Anyone who sits down for a “press” interview should have their game ready. They should be able to answer questions without saying “I can’t speak on behalf of PASS” because that is the whole point. They need to be able to end a line of questioning if it is going off track, and live with how that gets written up. They should not be deflecting issues by using statements like “we don’t hire, we direct HQ to hire”.  It’s tough being on that side of the table, absolutely! It’s worth the risk, because transparency is powerful, as is the chance to communicate in a way that isn’t a canned message.

PASS Board – can I suggest either hiring a trainer/coach for those doing the interviews and/or doing some mock interviews. There’s no crime in practicing something that very few of us have ever had to do.

As someone provided the opportunity to probe, I intend to do so. That means I dig for information before hand (yes, I have sources, and not necessarily the obvious ones), look for problem areas, and I prepare questions. I’m going to push for answers.

Do I have an agenda with those questions?

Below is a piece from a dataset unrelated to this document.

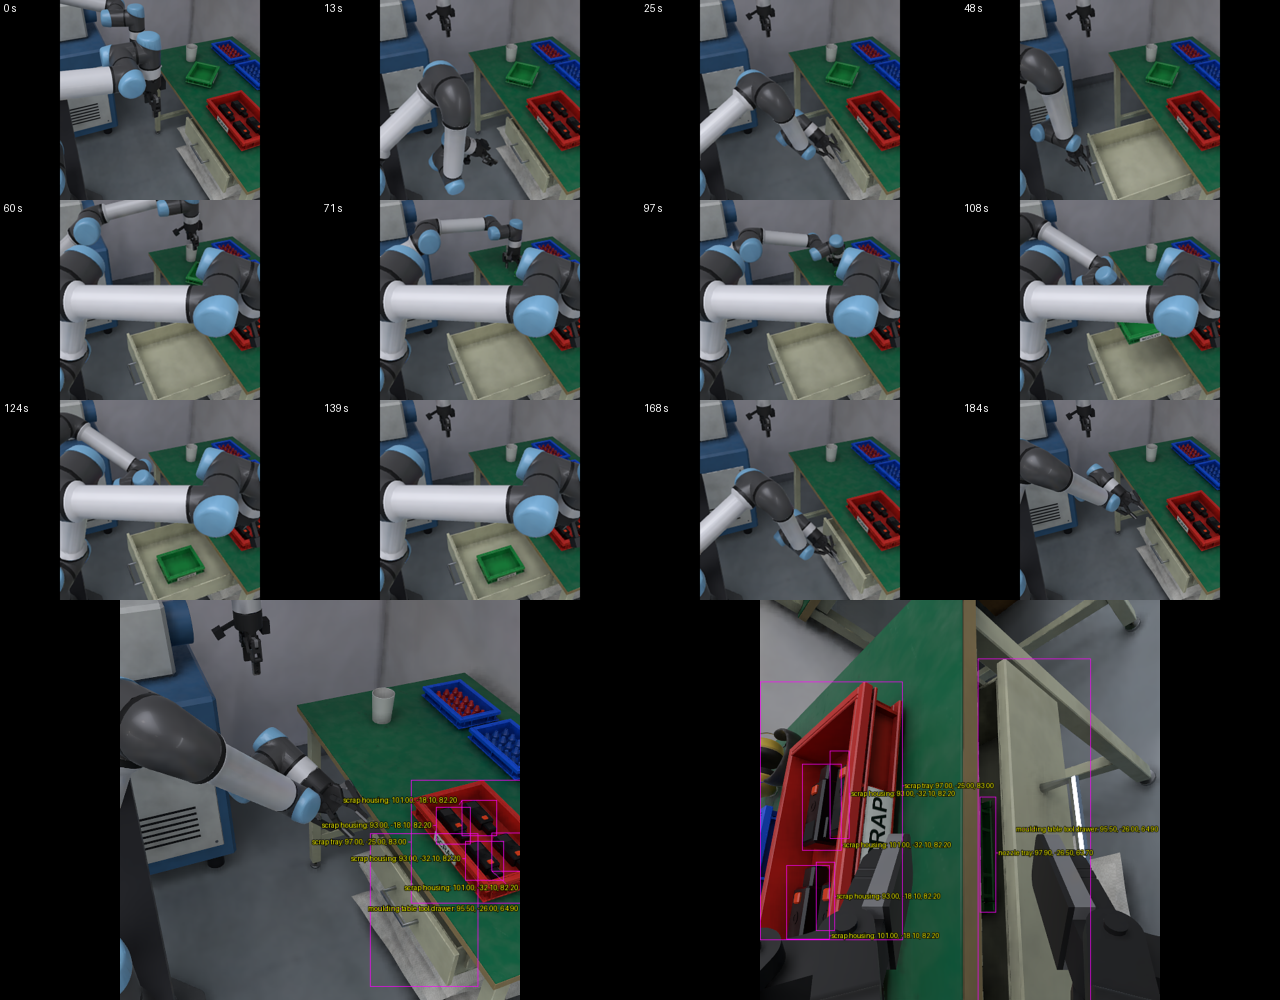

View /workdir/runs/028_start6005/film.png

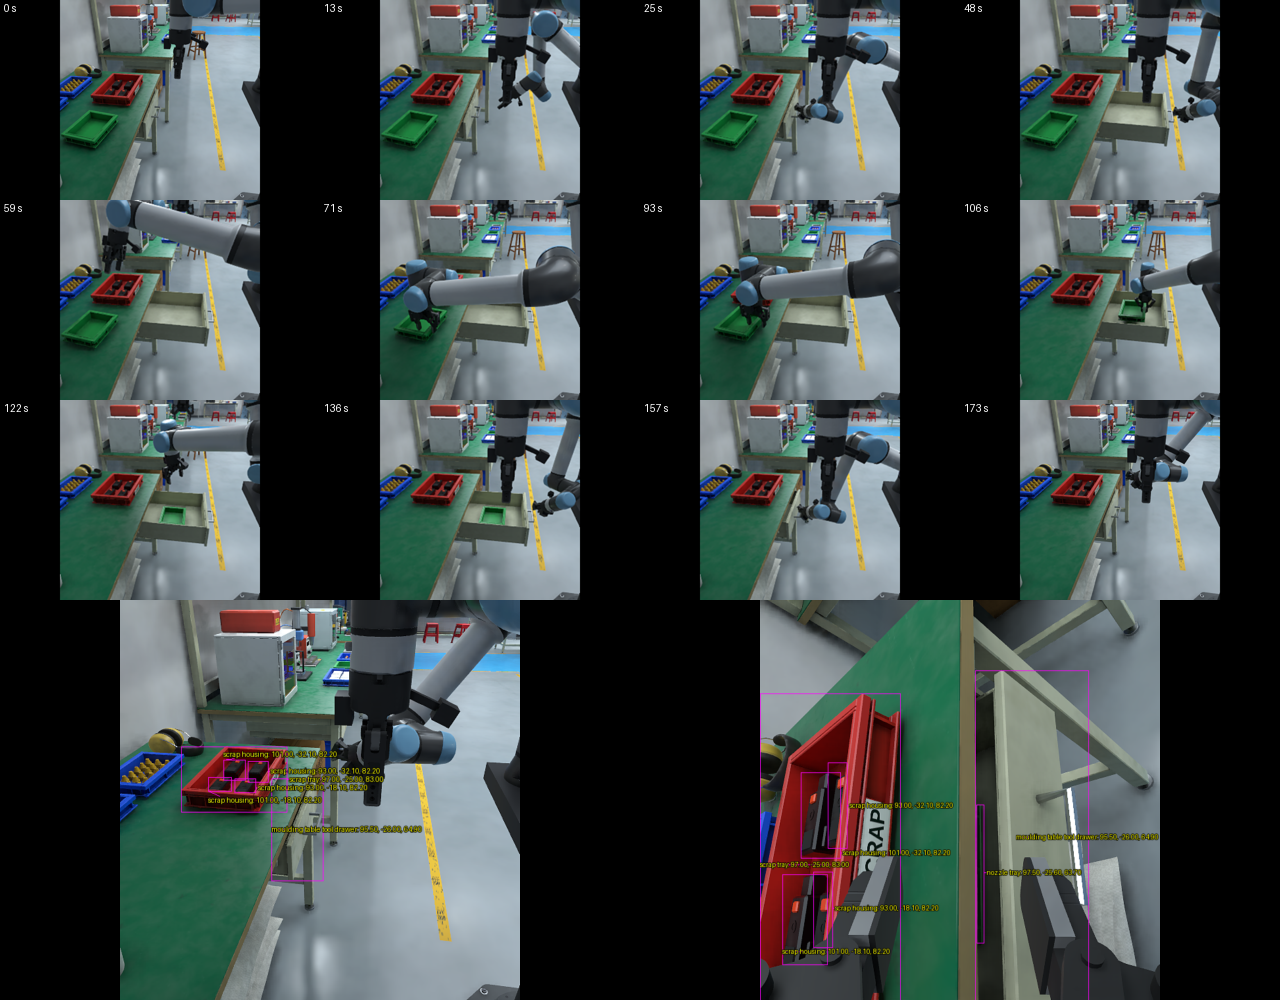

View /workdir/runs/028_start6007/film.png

My overall agenda is always the health of PASS and the SQL community. Closer in, it gets cloudier. For example, I had heard that PASS was thinking of replacing Niko with someone from PASS HQ. We had a HQ evangelist several times before and never had anywhere close to the success that Karla and Niko have had. That kind of sea change might well be justified, but it should be – in my view – one that comes after revisiting results and expectations and after communicating the direction to the members. That’s my view and it shapes my questions, but that doesn’t mean that someone couldn’t convince me that a change was worth trying. I asked the question and got unclear and unsettling answers, though by the end of the discussion it seemed to be tiling towards hiring from the community (as noted above). Was that me exerting influence or drilling into uncertainty? Of course the answer is yes.

Just as in American politics, bloggers and the press are a tremendous force for good, asking questions and giving different points of view. And just as in American politics, it can turn into something else. It serves no one well if the Board withdraws and only does canned news releases. It servers no one well if whoever is serving gets pounded with unfair questions or unfair characterizations. I’m not saying this is or has been the case, merely that we should all understand that.

I’m hoping we can have a Round Table type discussion for bloggers next year at the Summit. I have a lot to learn and would enjoy the discussion, and certainly there are many other topics we could discuss there as well.

Wrapping up, I hope you won’t take my thoughts as a negative on the state of PASS. I see it a huge plus that they are willing to open the doors more each year and take the risk that the answers they give may not be polished or popular or reported as clearly as they would wish.